John really lets it go now, lets his voice join Sherlock’s and raise it, and Sherlock looks over at him for a moment and nods before returning his eyes to the front. The second verse begins and neither of them hesitate but plunge right in without looking, and John feels such a host of emotions that it is difficult to name them. His voice sounds better this way, raised and sure and blending with Sherlock’s, and suddenly he wishes he could take Sherlock’s hand and squeeze, to let him know that he’s really not sorry, he’s never been sorry, and he’d take him back a thousand times if only he’d just stay forever.

The song ends too soon; six verses are not enough time to sing through all that they need to say to one another.

*

It is not a long walk back to Baker Street. The streets are busy with churchgoers hurrying home in the cold, and neither John nor Sherlock speaks, though the silence is easy, a deep breath after so much song.
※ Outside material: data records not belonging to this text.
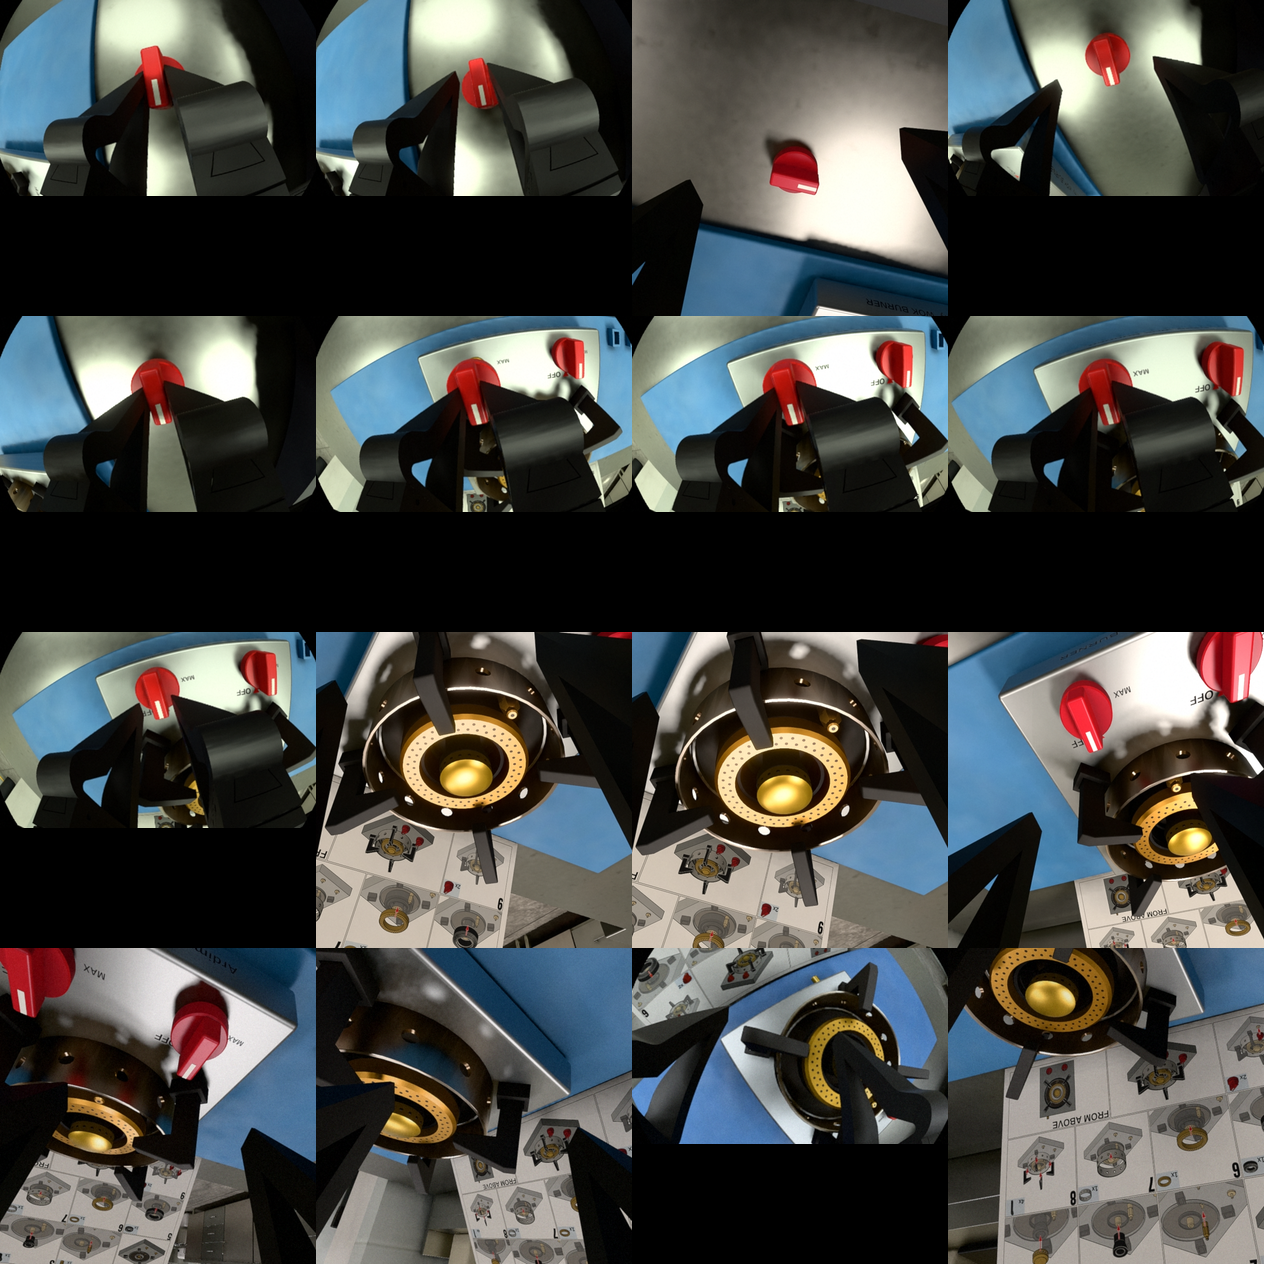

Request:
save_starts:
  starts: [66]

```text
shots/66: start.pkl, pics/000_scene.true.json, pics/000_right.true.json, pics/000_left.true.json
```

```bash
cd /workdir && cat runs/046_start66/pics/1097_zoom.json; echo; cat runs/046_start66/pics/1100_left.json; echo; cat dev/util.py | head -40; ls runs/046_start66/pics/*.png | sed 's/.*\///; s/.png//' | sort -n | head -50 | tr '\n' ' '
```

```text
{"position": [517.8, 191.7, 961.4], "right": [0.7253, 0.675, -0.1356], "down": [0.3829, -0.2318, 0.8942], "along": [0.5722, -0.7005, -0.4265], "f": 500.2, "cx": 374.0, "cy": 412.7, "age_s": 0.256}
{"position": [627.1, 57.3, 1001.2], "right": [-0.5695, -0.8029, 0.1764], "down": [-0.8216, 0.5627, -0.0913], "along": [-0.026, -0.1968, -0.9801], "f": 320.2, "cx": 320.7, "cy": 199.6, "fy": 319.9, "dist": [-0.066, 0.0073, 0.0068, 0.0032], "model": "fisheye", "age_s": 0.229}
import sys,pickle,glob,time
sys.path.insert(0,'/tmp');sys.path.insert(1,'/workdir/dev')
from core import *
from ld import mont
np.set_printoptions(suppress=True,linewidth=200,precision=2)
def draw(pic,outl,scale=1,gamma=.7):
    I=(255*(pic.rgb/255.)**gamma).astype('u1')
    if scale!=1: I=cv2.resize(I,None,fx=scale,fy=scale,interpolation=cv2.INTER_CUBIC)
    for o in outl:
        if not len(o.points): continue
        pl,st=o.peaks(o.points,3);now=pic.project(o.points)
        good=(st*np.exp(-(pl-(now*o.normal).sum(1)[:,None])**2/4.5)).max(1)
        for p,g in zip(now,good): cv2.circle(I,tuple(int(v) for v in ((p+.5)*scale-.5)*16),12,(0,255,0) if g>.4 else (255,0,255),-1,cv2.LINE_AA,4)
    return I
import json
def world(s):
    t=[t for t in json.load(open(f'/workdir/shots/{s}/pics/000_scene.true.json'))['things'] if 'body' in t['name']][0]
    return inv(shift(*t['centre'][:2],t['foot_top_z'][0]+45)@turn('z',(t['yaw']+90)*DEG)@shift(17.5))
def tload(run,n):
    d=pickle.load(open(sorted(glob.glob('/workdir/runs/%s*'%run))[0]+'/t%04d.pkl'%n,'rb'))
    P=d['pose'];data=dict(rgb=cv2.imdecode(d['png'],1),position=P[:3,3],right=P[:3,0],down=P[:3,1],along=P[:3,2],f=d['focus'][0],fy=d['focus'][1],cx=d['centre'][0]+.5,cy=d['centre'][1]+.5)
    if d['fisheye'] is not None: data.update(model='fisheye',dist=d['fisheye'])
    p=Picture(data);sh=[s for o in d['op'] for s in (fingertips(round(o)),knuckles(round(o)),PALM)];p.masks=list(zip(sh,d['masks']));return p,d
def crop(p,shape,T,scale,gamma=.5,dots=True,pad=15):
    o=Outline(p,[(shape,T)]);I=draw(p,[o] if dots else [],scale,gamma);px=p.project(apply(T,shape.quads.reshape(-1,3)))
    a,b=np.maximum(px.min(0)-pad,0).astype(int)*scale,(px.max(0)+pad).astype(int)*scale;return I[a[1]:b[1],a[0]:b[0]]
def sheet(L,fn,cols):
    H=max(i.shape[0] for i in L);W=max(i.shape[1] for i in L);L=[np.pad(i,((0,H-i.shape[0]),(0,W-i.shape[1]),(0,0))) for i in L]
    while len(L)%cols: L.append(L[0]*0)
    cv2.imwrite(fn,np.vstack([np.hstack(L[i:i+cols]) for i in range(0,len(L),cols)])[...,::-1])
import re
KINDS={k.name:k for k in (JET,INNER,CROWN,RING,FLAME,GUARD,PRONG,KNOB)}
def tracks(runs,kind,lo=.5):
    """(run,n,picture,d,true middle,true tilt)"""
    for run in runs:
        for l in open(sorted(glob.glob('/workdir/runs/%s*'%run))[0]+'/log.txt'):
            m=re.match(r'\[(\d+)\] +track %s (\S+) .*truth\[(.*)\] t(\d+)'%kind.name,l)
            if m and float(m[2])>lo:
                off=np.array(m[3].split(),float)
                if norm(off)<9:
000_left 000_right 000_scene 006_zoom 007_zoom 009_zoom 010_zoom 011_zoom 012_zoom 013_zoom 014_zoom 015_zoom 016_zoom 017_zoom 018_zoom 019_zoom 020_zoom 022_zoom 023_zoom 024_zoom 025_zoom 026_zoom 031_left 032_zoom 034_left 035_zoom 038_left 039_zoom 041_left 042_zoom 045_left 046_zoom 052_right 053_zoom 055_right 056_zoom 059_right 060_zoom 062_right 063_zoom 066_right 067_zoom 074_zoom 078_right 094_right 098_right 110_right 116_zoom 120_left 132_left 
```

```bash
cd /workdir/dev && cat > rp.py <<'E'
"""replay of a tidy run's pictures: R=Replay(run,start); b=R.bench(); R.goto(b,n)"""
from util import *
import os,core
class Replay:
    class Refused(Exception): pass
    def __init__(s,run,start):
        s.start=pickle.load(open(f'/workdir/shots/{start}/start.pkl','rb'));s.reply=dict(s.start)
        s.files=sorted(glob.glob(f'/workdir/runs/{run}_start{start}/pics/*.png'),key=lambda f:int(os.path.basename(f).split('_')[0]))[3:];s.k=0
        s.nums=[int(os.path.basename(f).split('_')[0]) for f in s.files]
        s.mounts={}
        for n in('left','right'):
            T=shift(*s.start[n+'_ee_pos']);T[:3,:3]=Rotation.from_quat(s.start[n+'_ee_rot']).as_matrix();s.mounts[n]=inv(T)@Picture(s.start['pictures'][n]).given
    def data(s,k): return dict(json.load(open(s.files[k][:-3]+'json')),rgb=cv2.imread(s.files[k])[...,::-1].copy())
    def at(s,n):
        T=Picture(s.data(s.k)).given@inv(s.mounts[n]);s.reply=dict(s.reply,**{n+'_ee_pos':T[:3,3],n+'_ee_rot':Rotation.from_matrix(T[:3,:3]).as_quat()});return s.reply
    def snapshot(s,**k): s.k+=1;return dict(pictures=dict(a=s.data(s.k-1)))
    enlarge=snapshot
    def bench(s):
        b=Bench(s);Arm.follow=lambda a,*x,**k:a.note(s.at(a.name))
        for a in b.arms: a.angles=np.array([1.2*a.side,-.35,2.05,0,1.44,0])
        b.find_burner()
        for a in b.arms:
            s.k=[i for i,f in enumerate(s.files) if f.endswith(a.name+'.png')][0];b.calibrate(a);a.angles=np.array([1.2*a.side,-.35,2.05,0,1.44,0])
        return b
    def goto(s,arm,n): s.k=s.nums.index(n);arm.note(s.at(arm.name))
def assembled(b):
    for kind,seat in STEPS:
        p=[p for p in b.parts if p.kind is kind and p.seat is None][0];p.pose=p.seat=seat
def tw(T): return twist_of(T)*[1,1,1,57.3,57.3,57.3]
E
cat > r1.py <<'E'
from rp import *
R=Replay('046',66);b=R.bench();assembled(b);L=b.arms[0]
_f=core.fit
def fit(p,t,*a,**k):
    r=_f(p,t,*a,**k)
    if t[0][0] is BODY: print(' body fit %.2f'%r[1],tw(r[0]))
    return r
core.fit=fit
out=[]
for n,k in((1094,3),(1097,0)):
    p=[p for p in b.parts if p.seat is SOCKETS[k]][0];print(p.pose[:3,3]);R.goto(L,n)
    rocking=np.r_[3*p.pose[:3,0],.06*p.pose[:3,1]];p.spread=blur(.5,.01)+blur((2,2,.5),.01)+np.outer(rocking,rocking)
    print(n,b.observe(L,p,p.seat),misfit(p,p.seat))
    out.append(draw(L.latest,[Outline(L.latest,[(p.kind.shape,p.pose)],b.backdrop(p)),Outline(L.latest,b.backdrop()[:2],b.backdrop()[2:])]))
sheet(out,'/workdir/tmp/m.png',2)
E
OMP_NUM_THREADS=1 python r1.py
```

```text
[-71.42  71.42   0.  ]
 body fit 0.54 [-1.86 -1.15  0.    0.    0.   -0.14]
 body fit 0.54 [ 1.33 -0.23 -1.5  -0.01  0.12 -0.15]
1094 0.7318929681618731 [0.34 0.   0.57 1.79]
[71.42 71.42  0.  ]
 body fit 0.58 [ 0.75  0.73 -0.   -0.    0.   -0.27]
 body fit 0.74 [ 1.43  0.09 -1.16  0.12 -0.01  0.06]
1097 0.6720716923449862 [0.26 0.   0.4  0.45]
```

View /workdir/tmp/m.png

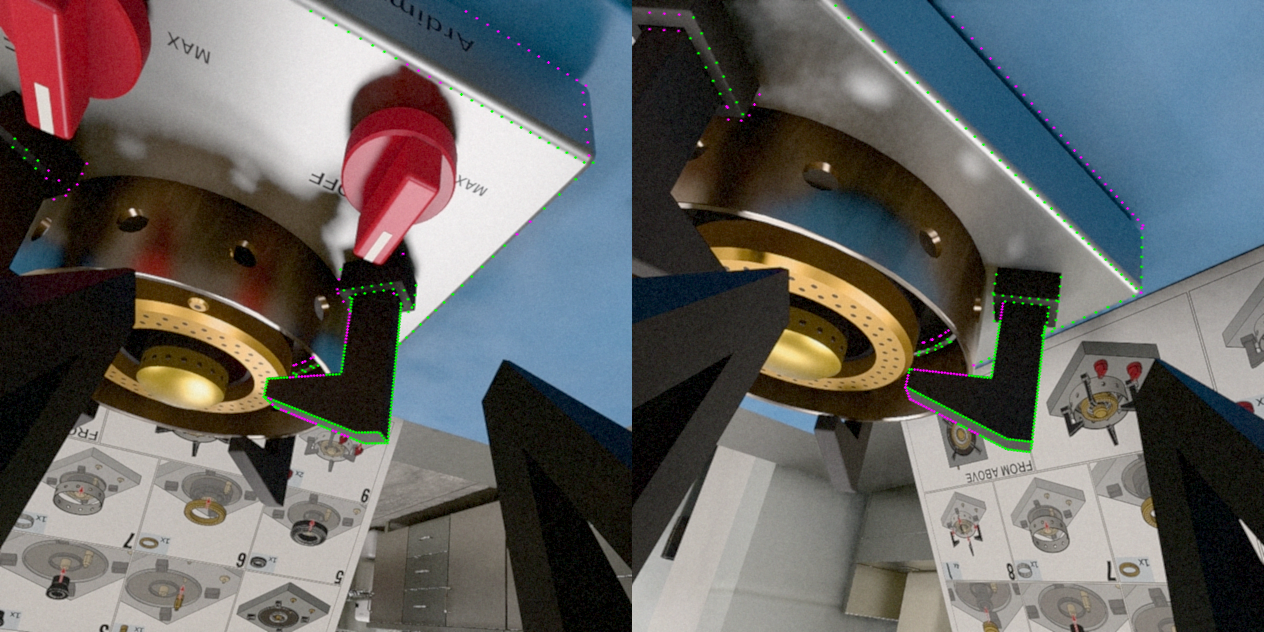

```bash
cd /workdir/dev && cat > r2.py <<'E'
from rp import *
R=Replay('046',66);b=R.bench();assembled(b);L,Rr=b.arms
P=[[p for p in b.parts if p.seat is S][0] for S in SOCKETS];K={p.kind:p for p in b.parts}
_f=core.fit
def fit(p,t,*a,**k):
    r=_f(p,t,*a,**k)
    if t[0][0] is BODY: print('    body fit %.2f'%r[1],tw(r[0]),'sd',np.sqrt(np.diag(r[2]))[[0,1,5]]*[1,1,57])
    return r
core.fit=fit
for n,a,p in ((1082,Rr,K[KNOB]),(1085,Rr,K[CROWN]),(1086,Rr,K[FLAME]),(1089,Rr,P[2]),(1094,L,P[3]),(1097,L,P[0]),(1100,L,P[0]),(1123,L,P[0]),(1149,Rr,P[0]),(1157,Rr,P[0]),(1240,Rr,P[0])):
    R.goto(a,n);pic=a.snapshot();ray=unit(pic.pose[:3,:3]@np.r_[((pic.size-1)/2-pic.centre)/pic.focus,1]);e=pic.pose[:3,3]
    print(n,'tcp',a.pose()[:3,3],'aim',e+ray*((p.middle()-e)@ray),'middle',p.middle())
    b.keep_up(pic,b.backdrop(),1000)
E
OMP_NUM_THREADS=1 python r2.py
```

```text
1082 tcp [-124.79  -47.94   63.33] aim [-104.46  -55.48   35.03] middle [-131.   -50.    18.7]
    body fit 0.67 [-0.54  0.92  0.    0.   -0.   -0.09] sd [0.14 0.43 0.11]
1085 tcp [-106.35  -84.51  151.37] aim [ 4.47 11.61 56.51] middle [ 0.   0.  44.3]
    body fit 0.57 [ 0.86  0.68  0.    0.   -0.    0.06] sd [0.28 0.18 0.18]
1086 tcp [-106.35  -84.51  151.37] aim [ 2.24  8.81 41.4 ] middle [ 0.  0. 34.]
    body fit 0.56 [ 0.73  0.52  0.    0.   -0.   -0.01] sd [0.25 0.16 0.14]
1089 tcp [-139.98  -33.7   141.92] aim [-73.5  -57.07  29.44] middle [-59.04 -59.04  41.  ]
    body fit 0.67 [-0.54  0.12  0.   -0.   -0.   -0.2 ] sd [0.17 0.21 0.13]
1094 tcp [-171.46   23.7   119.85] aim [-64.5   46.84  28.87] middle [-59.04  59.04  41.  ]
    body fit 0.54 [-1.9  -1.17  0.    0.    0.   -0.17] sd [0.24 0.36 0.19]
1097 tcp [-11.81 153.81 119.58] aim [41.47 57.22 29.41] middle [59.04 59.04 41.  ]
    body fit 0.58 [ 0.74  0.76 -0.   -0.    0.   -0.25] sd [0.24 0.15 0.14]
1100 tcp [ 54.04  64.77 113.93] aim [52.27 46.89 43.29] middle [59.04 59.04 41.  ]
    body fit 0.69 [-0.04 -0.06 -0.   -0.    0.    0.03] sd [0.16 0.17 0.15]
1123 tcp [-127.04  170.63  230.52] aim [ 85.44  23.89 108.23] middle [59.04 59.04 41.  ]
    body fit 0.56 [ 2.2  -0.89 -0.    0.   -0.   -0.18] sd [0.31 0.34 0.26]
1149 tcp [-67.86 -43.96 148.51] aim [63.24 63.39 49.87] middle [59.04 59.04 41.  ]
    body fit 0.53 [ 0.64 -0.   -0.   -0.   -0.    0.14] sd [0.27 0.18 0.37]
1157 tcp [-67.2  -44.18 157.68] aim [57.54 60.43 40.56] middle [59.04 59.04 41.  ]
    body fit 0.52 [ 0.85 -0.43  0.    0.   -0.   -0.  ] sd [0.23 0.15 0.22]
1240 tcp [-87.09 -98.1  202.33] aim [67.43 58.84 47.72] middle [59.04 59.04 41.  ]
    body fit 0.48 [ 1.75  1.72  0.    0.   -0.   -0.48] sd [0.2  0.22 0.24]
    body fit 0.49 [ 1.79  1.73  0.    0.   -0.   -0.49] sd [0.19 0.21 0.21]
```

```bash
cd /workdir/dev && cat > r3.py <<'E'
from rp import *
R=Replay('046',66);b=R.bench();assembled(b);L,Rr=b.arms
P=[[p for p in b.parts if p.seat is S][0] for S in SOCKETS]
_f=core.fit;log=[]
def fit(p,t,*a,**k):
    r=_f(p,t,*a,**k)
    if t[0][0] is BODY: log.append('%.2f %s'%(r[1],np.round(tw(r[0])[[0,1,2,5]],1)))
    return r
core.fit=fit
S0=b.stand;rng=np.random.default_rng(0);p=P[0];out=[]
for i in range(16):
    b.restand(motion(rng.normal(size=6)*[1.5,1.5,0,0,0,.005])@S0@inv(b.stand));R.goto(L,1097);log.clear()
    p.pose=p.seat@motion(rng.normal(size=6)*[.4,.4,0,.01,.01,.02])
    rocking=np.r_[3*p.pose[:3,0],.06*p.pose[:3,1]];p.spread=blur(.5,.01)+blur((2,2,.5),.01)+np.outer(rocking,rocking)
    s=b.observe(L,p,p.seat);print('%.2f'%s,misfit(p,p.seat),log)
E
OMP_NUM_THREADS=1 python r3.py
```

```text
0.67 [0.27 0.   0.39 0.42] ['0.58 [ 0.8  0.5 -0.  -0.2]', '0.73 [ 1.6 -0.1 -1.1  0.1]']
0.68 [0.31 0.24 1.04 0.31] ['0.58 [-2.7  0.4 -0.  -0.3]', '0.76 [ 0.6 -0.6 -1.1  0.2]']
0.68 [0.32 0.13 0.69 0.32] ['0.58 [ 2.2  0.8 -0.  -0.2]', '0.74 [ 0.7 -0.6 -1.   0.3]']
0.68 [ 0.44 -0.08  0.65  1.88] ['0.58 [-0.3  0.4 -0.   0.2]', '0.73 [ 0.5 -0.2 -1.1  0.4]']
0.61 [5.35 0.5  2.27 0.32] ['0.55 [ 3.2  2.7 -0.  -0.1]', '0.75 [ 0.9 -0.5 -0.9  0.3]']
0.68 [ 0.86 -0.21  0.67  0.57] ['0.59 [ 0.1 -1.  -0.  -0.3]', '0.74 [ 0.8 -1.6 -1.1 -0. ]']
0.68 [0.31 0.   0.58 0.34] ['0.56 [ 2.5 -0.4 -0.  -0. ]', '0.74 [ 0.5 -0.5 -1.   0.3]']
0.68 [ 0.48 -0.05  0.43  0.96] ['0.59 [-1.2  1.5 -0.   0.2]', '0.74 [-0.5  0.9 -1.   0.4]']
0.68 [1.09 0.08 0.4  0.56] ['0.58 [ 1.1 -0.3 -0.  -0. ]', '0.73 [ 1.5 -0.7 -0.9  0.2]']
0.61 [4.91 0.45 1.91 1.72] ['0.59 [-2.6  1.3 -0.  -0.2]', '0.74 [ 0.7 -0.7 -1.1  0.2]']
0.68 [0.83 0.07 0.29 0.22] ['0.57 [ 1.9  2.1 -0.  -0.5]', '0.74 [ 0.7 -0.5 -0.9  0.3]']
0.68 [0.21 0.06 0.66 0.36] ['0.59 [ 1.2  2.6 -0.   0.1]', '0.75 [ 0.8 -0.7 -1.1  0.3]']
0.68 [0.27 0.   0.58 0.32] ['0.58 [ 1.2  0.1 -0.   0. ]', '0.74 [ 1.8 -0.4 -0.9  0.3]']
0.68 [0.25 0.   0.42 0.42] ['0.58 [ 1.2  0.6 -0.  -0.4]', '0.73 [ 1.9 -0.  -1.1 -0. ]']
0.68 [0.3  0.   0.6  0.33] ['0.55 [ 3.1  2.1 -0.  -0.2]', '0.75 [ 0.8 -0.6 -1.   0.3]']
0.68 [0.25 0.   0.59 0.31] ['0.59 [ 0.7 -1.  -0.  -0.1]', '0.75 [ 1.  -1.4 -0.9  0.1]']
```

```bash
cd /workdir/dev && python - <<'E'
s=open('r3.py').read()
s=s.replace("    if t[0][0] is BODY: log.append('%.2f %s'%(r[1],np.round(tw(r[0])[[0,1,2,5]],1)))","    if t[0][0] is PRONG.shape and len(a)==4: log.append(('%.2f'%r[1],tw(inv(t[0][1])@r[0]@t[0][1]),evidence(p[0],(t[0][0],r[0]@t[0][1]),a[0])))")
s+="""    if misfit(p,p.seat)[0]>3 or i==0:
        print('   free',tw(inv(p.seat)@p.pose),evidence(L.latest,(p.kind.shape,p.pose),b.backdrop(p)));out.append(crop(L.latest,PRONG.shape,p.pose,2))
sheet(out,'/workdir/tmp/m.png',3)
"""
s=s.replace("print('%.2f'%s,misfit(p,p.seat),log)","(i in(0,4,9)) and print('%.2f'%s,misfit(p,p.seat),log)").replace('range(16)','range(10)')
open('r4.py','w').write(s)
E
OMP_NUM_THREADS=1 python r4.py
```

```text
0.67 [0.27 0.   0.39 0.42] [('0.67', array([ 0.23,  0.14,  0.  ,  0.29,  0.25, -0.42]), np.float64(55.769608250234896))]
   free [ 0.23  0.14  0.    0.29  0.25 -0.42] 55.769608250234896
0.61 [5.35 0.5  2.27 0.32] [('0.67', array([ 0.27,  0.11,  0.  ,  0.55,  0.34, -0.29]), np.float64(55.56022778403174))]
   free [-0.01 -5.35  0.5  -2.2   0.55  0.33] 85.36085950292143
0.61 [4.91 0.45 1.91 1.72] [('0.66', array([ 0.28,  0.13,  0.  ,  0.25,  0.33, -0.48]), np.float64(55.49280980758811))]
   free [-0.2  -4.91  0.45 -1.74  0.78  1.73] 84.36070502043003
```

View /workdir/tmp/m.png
When they reach their own front door, Sherlock opens it and lets John step through first, so that he is following John up the stairs to the flat, careful still.

The lights are on; they’ve left them on tonight for the holiday, and the flat is warm and glowing with light.

“Play for me?” John says. The words seem loud after their silence, their very long silence.

Sherlock nods and retrieves his violin, raising it to his shoulder in a fluid motion that John had almost forgotten. The notes begin—not a hymn, as John suspected, but something quiet and lyric of Sherlock’s own devising—and John watches him, unabashed. Sherlock’s face changes in the glow of the fairy lights—now sunken and hollow, all sharp edges and valleys, now warm and pink and vital.

When the song ends, Sherlock looks at him, a question in his eyes, but John shakes his head and stands. He crosses the room and stands beside Sherlock in the window, looking out into the street. Sherlock comes to him like a child, folds into him, his violin still dangling from one hand and his face pressed into John’s shoulder. John holds on, breathes the air scented with Sherlock’s hair, Sherlock’s skin, the fabric of his shirt.

It is Christmas, and Sherlock is home.